Sonnys Diary
July 2005
Finally I arrived . It took me ages of hitchhiking through the subcontinent, hitching rides on boats, but finally i made it. Wasnt too bad. The only serious incident was when I caught up with Kevin Putt in South Africa. I saw his letterbox, and sort of abused it. Its a long story.
Anyway, I am here
And I can wait to catch up with Robert, I need to ask him for a bit of cash. Its a marvellous country full of peace loving people.
Had a bit of hassle in Namibia, where I was waiting for our intrepid Black Caps.
I waited
and waited
and waited
and waited
and waited
and waited.
Finally over the tannoy, there was an annoucement asking if there were any New Zealand sporting celebritys in the airport. So, taking the initiative I voluntered myself. What followed was most degrading and not worth repeating here.
Anyway I was cleared of any charges, and when I returned I just managed to see Flems giving the Namibian guard a few dollars and saying "Thanks Chief" I yelled out to Steve, but he seemed to be in a hurry. The guard yelled out " I'll let you know when he's gone".
Strange, the squad seemed smaller than usual.
Hey, I got a mention from the Biege Brigade. Top blokes
Sorry guys I havent been on line for a while. When I was in Wellington I ran into 4 mates from the Bay of Plenty who were down for a while, so I was chewing the fat with them. I havent seen my other Cop mates since "that" piece of trouble. Luckily they said they wouldnt tell on me as the "fifth man".
Anyway I went to eden park at the weekend for the fourth test. It really was a great night out. I caught up with a mate who invited me to his corporate box. Well after a few beers the shenanigans started.
My mate is a CEO of a large and respected local company and he showed those assembled an entire new take on the concept of corporate hosting.

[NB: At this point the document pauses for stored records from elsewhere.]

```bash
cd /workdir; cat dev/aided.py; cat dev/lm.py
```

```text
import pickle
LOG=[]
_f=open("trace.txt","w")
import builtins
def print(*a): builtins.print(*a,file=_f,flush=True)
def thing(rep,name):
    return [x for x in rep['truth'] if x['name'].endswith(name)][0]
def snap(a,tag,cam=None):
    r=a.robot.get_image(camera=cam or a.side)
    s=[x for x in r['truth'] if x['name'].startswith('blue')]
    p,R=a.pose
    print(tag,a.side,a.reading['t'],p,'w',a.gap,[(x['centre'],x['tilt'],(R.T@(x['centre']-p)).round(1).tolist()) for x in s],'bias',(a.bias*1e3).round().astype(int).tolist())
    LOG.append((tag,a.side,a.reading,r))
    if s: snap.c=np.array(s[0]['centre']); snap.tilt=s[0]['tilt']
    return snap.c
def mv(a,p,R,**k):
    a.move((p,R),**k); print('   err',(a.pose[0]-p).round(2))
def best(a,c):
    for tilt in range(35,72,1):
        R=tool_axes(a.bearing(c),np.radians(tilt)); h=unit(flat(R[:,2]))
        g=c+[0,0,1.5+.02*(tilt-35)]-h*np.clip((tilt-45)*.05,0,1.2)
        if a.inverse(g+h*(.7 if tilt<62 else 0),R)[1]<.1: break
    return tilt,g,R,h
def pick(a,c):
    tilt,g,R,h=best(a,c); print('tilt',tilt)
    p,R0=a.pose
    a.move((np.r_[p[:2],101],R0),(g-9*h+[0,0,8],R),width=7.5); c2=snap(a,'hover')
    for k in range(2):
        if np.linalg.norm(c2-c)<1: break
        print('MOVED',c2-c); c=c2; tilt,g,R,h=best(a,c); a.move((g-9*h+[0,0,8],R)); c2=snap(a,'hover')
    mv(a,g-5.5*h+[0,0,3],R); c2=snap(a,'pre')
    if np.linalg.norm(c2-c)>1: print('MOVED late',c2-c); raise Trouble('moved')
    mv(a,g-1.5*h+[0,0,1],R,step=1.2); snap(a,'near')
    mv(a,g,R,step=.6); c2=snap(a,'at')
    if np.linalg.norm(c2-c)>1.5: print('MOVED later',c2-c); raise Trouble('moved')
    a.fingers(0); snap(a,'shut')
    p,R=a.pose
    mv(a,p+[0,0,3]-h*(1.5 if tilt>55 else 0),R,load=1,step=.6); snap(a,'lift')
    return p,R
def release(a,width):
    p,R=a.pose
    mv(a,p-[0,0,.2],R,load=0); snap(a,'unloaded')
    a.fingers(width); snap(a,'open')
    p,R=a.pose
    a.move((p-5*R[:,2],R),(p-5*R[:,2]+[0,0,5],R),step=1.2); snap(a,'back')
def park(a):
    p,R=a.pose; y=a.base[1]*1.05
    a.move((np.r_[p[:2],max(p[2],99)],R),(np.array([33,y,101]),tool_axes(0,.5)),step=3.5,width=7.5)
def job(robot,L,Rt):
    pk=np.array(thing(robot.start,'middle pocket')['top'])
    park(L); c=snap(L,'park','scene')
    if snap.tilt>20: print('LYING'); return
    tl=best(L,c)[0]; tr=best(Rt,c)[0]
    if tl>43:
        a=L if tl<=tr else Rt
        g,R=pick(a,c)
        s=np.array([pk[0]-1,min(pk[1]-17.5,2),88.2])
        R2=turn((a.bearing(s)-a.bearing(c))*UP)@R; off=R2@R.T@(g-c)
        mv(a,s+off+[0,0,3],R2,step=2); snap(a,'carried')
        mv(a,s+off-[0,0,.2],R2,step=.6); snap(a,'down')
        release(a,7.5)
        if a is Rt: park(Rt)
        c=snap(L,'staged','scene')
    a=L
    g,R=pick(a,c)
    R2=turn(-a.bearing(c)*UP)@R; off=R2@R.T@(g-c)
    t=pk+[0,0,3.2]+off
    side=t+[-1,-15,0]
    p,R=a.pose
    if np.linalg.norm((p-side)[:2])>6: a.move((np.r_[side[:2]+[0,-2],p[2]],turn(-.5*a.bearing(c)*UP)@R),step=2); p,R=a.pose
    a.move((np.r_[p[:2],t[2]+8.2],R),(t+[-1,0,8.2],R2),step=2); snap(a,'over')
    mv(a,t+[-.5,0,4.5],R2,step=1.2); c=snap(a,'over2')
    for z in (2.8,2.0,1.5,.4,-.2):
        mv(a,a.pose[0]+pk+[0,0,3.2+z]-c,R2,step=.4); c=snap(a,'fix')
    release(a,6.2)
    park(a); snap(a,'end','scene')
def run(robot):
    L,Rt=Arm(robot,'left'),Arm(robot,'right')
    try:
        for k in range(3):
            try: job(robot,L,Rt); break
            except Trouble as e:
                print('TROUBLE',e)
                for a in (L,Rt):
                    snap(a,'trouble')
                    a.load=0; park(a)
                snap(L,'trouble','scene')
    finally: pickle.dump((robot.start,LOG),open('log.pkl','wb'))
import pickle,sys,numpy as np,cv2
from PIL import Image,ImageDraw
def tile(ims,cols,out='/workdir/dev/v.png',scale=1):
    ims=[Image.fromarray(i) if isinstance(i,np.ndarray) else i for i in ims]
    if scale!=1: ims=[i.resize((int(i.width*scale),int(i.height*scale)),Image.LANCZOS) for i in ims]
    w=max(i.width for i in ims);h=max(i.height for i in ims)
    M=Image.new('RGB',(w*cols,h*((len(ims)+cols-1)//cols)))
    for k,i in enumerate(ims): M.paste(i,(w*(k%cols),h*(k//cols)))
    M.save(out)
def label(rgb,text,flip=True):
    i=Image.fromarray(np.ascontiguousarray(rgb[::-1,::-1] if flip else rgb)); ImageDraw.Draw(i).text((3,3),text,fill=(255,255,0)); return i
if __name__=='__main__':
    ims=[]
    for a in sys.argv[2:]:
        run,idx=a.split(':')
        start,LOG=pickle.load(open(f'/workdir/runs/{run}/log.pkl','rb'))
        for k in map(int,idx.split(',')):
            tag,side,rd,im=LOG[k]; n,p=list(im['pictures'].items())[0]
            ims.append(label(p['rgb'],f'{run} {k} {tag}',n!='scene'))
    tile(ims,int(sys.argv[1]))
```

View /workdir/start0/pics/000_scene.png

Drinkettes had been flowing merrily before and during the match, and the après celebrations were no exception.
At some stagemy matesomewhat the worse for strong waters, took umbrage at the fact that I appeared to have eschewed the black colours appropriate for such an event.
I remonstrated loudly that this was not the case – that I was indeed wearing black, but as an undergarment.
My drunk mate loudly demanded proof of this before the small crowd which had gathered.
Ha ha as I was fairly pissed i then removed my trousers to show the world that I was indeed clad in black boxer shorts. My pissed mate, not content with this then decided the world needed to know what was under his boxer shorts as well.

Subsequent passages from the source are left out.